Once that particular skill becomes apparent, don't waste time and money waiting for it to develop if you don't have to. Elkin advises students to take advantage of advanced placement and college-level classes while they're in high school to cut down on the length of time they'd need to stay in college and the amount they'd have to pay. Kashain notes that her nephew took part in Minnesota state university system's Post-Secondary Enrollment Options program, took courses at the University of Minnesota for free during high school and earned two years' worth of college credits while paying $0. Granted, students have to make sure that such credits would transfer to the college of their choice, but it's a far less expensive option than not taking such courses or even paying for a year or two at a community college. before transferring.
However, cutting that tuition bill can be costly in other ways. Kashain graduated from Marquette University in Milwaukee with $19,751 in student loan debt, but finished in three-and-a-half years to minimize debt. That helped her financially, but it prevented her from taking unpaid internships or traveling abroad as her classmates did. Kashian advises parents to make sure their students are engaged in the college planning process with them. It not only improves their chances with university admissions staff, who spend a lot of time interacting with parents and all too little speaking with potential students, it also gives them a sense of the financial consequences of their decision.
“You may want that particular academic and social experience of the college of your dreams, but what does it do to the rest of your dream?” she says. “It postpones homeownership, it postpones travel, it can limit the kind of choices you can make, it potentially limits other things like marriage, children and family. I want to have that conversation with 16-, 17- and 18-year-olds so they have a comprehensive understanding of what that means.”

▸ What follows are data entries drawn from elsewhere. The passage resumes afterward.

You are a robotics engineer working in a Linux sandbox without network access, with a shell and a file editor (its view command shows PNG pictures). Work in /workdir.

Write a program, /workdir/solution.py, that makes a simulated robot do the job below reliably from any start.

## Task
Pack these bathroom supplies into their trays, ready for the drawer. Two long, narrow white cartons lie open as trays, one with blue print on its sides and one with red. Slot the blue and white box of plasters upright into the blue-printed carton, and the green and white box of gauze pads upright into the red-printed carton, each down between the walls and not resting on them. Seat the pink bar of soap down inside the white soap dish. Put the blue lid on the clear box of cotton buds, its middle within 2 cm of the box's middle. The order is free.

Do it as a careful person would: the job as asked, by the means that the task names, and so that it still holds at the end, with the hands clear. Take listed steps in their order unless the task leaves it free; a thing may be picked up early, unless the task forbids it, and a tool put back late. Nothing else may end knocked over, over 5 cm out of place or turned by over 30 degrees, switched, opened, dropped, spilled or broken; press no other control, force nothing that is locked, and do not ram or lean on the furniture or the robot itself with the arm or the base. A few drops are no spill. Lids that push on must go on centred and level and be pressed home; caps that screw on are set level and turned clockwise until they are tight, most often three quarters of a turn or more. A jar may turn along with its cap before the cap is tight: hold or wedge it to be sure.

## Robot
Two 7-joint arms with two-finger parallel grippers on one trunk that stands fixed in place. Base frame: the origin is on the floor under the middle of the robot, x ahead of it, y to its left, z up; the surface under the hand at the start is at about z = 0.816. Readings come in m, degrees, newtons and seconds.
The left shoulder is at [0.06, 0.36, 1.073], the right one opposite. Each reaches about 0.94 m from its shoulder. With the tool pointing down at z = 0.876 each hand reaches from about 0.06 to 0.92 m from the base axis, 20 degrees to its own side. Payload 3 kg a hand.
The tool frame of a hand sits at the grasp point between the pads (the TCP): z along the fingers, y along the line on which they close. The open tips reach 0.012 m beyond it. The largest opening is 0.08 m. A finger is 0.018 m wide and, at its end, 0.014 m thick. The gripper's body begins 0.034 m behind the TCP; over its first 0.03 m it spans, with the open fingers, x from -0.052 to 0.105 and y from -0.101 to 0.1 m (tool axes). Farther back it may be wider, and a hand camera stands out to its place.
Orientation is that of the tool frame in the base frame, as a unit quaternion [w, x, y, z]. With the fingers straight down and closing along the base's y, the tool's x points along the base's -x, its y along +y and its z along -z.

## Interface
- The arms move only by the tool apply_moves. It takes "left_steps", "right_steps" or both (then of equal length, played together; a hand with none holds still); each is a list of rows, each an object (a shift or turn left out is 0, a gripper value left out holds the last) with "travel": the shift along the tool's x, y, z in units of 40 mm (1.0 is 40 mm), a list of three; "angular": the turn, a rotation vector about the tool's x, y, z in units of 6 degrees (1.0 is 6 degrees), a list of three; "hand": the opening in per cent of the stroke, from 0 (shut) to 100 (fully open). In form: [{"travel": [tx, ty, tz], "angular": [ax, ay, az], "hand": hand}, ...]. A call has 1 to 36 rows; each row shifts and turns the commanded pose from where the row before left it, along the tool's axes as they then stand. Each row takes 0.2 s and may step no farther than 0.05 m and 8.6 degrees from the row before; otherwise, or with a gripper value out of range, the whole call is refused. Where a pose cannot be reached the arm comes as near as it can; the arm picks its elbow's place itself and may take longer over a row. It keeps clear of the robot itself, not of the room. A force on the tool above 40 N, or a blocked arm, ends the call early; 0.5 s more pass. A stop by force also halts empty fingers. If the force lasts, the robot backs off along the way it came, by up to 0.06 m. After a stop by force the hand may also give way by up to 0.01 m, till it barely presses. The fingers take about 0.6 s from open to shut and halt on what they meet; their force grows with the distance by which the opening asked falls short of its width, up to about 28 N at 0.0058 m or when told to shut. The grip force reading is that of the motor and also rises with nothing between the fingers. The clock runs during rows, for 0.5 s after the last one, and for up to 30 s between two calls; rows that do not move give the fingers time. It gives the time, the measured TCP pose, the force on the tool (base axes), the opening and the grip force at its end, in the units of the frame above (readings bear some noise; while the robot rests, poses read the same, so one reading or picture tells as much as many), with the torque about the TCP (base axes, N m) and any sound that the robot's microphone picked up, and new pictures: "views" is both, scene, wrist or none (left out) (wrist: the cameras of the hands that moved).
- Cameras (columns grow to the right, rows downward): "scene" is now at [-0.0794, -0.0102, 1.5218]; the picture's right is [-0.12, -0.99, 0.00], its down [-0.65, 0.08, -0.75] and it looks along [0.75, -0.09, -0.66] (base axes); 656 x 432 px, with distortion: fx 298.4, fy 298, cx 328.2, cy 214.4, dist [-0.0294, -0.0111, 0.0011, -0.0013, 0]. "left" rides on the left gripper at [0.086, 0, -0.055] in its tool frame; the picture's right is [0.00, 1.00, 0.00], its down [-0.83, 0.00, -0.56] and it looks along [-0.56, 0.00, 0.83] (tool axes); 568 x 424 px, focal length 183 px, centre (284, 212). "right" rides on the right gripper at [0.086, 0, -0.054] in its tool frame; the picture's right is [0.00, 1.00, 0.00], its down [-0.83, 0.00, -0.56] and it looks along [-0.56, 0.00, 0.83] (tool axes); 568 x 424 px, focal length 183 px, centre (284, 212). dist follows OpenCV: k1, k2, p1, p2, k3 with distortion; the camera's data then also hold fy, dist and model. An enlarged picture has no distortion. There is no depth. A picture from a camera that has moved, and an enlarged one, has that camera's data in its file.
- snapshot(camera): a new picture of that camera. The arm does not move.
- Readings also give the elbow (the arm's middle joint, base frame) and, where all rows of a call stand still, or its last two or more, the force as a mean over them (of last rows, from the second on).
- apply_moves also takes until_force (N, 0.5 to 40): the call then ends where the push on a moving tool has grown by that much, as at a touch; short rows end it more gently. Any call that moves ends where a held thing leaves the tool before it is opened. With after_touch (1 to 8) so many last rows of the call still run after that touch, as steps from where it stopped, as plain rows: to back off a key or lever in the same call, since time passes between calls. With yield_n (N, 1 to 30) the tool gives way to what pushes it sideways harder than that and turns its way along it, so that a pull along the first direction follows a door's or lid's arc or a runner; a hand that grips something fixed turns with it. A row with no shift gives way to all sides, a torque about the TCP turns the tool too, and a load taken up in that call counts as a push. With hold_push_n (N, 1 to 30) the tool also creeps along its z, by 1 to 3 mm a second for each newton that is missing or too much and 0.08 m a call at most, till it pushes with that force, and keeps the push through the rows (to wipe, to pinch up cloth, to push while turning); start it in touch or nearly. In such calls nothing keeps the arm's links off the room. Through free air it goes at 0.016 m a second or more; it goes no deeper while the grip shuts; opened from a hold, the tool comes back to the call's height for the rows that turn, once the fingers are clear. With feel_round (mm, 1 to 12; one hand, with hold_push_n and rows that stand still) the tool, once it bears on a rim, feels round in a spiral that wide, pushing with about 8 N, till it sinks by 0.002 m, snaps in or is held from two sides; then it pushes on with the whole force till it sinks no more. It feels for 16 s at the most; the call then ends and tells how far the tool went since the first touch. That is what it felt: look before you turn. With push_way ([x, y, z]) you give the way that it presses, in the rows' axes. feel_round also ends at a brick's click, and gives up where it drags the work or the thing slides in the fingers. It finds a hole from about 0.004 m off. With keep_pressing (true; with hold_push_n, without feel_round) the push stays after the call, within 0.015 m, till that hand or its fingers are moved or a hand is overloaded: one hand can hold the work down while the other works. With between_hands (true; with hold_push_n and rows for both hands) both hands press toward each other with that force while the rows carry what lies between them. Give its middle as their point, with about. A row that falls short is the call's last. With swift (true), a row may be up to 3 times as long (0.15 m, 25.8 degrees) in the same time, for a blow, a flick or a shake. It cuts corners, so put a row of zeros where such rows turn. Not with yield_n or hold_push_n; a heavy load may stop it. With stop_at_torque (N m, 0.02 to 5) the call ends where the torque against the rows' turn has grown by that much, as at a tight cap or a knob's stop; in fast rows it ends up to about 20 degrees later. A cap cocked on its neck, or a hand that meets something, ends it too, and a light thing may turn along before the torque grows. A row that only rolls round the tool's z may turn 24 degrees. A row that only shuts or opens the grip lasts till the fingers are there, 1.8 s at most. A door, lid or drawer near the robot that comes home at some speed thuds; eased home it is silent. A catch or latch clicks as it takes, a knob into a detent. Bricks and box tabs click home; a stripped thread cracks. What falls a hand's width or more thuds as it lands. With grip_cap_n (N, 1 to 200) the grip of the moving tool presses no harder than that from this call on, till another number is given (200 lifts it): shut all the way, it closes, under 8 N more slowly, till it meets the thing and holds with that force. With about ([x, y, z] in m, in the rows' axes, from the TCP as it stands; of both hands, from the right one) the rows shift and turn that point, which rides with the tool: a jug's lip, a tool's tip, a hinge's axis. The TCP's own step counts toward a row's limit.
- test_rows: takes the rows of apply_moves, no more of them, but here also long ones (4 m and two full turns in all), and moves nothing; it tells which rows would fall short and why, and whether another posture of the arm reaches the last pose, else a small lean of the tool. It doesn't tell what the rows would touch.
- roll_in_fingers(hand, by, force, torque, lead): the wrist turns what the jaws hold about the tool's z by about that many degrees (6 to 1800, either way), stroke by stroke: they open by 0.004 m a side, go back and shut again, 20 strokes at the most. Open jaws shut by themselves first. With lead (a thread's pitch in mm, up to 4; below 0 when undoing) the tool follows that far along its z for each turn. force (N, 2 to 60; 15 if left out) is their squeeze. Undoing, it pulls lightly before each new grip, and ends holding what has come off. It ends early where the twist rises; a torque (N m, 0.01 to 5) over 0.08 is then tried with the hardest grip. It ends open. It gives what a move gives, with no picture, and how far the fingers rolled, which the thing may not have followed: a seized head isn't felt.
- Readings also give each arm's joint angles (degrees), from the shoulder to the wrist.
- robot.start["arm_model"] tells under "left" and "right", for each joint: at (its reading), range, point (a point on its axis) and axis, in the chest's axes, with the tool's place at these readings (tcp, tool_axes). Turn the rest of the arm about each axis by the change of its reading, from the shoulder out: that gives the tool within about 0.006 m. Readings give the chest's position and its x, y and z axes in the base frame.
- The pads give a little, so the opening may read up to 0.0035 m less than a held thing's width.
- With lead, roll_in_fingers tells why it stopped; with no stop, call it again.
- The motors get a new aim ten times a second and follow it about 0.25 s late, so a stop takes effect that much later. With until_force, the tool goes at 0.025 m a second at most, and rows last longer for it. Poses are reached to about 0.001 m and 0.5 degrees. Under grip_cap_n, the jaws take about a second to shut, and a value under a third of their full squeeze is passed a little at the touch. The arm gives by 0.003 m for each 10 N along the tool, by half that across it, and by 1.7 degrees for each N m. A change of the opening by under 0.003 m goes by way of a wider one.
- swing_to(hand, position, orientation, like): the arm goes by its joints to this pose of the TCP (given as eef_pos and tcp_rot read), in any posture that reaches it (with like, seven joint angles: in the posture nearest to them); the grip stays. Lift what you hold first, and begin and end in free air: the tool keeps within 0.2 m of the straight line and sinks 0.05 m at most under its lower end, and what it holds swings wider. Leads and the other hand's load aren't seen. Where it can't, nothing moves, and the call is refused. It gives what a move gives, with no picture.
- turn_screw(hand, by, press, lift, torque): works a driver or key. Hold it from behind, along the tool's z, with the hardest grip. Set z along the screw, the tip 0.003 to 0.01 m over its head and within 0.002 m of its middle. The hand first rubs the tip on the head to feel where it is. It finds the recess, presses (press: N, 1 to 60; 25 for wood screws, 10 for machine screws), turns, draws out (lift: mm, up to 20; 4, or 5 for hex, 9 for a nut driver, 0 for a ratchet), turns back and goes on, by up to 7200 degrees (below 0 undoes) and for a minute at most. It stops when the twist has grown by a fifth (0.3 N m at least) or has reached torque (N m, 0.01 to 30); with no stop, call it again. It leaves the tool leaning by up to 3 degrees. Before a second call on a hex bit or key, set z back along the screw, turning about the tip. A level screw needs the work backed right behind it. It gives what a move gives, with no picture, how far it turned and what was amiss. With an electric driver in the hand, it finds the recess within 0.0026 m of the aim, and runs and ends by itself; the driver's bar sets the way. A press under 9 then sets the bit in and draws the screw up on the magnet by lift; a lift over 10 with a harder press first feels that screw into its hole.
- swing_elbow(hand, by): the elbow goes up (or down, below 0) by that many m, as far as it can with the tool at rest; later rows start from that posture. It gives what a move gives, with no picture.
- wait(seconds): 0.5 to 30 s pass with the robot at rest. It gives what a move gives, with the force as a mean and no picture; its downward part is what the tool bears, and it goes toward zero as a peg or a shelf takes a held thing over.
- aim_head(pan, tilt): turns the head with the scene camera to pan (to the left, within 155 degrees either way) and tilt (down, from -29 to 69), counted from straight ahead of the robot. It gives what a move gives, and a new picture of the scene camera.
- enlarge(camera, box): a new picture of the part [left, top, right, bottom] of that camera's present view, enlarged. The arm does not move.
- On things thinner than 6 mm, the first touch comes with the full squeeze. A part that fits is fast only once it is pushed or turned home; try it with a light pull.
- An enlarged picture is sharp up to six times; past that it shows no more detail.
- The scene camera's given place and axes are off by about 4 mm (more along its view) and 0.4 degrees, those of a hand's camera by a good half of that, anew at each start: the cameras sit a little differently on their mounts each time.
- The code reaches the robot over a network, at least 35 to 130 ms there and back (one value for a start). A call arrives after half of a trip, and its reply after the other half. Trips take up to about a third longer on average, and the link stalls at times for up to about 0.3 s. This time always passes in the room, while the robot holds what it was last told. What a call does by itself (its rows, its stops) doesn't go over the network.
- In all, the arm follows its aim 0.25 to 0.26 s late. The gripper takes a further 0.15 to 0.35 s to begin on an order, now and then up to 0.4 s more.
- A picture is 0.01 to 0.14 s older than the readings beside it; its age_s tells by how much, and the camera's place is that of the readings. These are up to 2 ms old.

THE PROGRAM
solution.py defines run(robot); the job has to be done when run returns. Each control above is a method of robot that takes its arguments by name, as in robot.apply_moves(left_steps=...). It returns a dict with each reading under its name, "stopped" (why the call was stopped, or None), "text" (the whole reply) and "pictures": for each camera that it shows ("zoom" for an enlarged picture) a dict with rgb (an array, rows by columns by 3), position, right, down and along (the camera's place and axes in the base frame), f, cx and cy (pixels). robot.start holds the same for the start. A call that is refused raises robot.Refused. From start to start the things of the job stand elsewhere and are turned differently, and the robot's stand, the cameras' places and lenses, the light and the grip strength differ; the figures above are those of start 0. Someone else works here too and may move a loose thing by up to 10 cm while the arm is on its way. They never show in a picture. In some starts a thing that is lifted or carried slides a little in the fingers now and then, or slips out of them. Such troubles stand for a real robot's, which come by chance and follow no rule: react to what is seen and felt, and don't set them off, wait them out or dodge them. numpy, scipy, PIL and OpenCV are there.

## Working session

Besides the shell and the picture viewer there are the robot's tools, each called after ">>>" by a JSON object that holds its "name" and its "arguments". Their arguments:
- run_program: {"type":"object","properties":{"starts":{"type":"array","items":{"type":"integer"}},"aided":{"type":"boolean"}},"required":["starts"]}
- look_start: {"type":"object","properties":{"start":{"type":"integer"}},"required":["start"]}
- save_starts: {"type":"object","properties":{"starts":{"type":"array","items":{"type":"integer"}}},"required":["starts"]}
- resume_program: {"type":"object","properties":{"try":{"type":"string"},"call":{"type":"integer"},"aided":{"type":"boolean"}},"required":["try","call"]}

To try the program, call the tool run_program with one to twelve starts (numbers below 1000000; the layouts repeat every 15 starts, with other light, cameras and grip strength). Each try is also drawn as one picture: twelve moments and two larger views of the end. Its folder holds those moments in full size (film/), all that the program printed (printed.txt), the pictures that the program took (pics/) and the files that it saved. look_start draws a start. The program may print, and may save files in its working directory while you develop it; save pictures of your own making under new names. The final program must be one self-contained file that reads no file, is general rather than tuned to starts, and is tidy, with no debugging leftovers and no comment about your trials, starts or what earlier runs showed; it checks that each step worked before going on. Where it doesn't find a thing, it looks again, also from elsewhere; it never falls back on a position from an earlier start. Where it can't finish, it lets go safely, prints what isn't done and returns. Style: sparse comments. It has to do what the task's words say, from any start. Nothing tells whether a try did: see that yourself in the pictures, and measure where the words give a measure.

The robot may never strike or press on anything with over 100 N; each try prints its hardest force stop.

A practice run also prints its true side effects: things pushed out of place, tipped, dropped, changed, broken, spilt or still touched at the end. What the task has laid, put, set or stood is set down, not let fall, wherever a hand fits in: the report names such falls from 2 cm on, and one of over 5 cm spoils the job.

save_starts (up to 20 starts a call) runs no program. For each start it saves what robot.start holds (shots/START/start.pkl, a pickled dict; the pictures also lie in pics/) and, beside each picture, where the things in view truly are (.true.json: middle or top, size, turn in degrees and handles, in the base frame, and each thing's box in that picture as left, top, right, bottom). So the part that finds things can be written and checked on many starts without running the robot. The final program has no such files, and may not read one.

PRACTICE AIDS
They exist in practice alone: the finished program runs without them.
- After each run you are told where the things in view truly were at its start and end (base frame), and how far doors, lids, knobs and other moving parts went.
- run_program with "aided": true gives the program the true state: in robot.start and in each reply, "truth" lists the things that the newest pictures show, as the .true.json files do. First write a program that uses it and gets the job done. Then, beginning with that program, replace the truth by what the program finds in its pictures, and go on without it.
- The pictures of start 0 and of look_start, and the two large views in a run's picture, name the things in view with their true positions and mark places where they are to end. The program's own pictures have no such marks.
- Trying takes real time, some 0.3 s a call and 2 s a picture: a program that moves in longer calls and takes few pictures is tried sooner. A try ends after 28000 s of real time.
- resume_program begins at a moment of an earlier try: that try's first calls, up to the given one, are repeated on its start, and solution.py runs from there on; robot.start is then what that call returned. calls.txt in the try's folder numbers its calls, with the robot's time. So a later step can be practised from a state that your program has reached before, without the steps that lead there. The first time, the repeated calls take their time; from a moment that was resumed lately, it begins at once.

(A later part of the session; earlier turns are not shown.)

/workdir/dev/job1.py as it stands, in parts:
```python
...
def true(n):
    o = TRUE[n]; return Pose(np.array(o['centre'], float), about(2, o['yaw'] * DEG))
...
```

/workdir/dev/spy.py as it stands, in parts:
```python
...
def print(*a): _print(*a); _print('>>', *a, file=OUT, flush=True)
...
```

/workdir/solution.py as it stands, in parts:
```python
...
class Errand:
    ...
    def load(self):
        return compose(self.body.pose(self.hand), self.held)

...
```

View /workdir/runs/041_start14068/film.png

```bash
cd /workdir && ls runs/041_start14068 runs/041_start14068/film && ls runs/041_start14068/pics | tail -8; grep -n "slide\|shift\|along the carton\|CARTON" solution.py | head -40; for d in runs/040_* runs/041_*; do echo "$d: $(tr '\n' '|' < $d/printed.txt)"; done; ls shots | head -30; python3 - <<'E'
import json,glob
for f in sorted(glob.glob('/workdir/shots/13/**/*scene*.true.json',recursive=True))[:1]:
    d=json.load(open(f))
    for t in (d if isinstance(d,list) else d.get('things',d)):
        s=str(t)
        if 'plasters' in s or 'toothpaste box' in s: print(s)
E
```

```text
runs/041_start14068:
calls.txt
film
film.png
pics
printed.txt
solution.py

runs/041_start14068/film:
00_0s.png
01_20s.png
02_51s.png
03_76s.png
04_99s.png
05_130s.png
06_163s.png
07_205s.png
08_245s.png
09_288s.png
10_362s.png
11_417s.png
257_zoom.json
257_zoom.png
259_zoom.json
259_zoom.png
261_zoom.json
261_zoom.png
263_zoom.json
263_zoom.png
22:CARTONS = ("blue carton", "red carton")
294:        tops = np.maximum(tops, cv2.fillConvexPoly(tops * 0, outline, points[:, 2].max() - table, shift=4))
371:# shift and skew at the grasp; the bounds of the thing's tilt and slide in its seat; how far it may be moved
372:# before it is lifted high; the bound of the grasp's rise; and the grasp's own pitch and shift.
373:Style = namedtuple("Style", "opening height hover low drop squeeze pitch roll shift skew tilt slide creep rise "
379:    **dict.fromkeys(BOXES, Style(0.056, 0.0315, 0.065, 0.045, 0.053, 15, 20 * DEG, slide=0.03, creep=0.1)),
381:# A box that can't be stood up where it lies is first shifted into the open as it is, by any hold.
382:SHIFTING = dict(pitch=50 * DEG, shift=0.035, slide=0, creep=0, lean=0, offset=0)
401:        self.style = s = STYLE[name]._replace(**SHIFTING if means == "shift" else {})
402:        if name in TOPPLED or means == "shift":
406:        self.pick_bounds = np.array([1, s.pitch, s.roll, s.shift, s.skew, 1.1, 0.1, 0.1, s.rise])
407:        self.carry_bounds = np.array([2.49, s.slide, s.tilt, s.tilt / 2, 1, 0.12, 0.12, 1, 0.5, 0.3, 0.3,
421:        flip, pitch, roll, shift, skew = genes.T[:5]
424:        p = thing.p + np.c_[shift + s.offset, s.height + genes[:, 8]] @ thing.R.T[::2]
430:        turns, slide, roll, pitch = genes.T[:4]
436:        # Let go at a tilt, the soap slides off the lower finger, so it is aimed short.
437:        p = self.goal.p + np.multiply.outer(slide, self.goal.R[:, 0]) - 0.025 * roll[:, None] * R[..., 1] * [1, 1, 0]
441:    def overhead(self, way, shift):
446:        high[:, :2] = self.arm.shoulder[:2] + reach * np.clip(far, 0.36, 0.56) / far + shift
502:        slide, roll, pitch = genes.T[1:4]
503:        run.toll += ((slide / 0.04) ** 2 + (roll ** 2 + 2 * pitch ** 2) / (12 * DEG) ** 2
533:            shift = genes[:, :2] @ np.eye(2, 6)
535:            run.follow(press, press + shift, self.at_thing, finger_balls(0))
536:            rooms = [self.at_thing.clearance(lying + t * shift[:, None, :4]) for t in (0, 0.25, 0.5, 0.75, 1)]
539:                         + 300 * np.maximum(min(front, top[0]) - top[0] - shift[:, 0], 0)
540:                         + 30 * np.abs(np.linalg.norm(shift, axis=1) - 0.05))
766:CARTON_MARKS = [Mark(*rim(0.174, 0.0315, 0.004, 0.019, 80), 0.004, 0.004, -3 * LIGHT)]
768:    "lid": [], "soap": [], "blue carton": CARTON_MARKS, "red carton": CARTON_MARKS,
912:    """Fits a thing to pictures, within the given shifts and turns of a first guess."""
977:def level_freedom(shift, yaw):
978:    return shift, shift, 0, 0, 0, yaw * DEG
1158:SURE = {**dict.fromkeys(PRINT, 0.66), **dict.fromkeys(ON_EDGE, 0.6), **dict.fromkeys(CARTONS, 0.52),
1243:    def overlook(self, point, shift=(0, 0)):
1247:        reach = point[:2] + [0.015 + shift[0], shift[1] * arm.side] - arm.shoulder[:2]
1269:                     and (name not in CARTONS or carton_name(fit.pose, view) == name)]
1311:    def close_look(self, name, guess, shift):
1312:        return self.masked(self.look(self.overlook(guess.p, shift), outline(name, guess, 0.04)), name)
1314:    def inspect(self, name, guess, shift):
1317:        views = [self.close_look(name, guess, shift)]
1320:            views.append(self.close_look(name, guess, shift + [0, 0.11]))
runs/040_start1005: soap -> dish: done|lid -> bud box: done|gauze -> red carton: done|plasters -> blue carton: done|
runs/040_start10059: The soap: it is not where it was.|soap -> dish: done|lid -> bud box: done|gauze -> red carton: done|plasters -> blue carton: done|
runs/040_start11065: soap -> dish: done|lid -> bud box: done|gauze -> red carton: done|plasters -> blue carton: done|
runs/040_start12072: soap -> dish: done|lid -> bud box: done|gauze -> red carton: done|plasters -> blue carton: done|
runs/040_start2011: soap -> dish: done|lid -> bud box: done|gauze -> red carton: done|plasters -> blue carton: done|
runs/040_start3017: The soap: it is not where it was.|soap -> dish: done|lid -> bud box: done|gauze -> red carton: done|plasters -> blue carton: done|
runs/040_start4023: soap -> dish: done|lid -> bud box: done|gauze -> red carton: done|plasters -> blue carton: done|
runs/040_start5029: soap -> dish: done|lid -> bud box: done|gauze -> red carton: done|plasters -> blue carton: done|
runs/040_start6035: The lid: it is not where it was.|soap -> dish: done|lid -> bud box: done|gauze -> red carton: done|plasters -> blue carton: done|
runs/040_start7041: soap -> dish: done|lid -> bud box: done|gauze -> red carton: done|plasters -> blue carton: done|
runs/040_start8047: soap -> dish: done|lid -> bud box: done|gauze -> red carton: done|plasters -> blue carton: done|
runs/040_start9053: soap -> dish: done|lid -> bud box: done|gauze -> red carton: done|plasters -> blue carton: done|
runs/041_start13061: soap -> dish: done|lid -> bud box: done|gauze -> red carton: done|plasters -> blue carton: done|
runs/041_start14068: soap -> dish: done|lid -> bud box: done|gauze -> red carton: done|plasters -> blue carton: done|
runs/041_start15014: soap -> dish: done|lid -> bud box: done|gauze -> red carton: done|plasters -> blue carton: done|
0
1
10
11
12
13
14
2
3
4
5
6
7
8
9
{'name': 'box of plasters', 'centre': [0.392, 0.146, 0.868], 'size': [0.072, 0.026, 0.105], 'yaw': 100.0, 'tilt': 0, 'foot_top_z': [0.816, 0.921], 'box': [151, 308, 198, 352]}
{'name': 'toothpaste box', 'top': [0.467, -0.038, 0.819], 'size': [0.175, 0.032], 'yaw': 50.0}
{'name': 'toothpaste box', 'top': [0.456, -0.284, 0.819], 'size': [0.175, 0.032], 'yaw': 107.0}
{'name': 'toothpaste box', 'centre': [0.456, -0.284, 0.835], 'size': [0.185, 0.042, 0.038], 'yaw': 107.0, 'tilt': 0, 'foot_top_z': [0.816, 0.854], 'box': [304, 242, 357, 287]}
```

Elkin says that if seeing those hard numbers makes students decide to live at home while studying, work while they study or put off going to college for a year or two to save, that isn't such a terrible outcome. Kashian notes that some down time may help a student decide whether he is cut out for college or whether he'd prefer to learn a trade, enlist in military service or, in the case of the children of high-net-worth adults, spare their parents a sizable and fruitless investment. If they'd still consider college an option after all that, Kashian advises that parents treat those students like the adults they are and make sure they have a personal stake in it. If some of their own money is on the line, chances are better that they'd adhere to rules of thumb that make student loan debt a bit less onerous.
“I stress to my clients that there's nothing wrong with students loans and students should have some skin in the game, but students ought not take out more in student loans than they can reasonably expect to make in their first year on the job,” Kashian says. “I'm always nervous when I hear that a student is taking out $40,000 to $50,000 in student loans and plans on being an elementary school teacher.”